Tony flinched guiltily. “Yes, sir.” After his fellows had all swooped out, eager for their end-of-shift meal, Tony hung in air, both sets of arms crossed protectively across his torso. Leo floated near, and spoke in a grave tone.
“Where were you, out there today?”
“Sorry, sir. It won’t happen again.”
“It’s been happening all week. You got something on your mind, boy?”
Tony shook his head. “Nothing—nothing to do with you, sir.”
Meaning, nothing to do with work, Leo interpreted that. All right, so. “If it’s taking your mind off your work, it does have something to do with me. Want to talk about it? You got girl trouble? Little Andy all right? You have a fight with somebody?”
Tony’s blue eyes searched Leo’s face in sudden uncertainty, then he grew closed and inward once again. “No, sir.”
“You worried about going out on that contract? I guess it will be the first time away from home for you lads, at that.”
“It’s not that,” denied Tony.
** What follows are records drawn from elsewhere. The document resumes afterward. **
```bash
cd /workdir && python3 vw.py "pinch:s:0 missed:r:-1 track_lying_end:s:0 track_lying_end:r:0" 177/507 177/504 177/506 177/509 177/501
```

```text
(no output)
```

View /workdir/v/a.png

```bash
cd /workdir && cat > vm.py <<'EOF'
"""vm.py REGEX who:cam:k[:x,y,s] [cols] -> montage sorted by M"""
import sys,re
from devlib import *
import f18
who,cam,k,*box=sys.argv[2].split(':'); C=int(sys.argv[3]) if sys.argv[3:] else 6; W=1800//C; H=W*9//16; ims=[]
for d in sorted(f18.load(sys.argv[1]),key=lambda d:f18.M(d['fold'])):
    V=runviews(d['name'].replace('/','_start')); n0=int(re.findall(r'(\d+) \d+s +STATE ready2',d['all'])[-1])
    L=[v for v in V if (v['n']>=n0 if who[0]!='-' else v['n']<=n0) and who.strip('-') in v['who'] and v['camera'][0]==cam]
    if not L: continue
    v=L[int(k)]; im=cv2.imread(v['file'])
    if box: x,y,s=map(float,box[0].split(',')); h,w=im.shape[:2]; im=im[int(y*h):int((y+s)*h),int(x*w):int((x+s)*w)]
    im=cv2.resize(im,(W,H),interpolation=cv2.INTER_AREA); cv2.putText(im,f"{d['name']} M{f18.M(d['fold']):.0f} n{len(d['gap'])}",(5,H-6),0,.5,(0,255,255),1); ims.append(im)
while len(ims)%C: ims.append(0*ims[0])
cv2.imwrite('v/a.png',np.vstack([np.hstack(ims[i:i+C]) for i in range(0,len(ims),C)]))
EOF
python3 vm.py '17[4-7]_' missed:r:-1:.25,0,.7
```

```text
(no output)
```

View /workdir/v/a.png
He paused, watching Leo again. “Sir—are there a great many other companies out there besides ours?
“Not a great many, for deep interstellar work,” Leo replied, a little baffled by this new turn in the conversation. “We’re the biggest, of course, though there’s maybe a half dozen others that can give us some real competition. In the heavily populated systems, like Tau Ceti or Escobar or Orient or of course Earth, there’s always a lot of little companies operating on a smaller scale. Super-specialists, or entrepreneurial mavericks, this and that. The outer worlds are coming on strong lately.”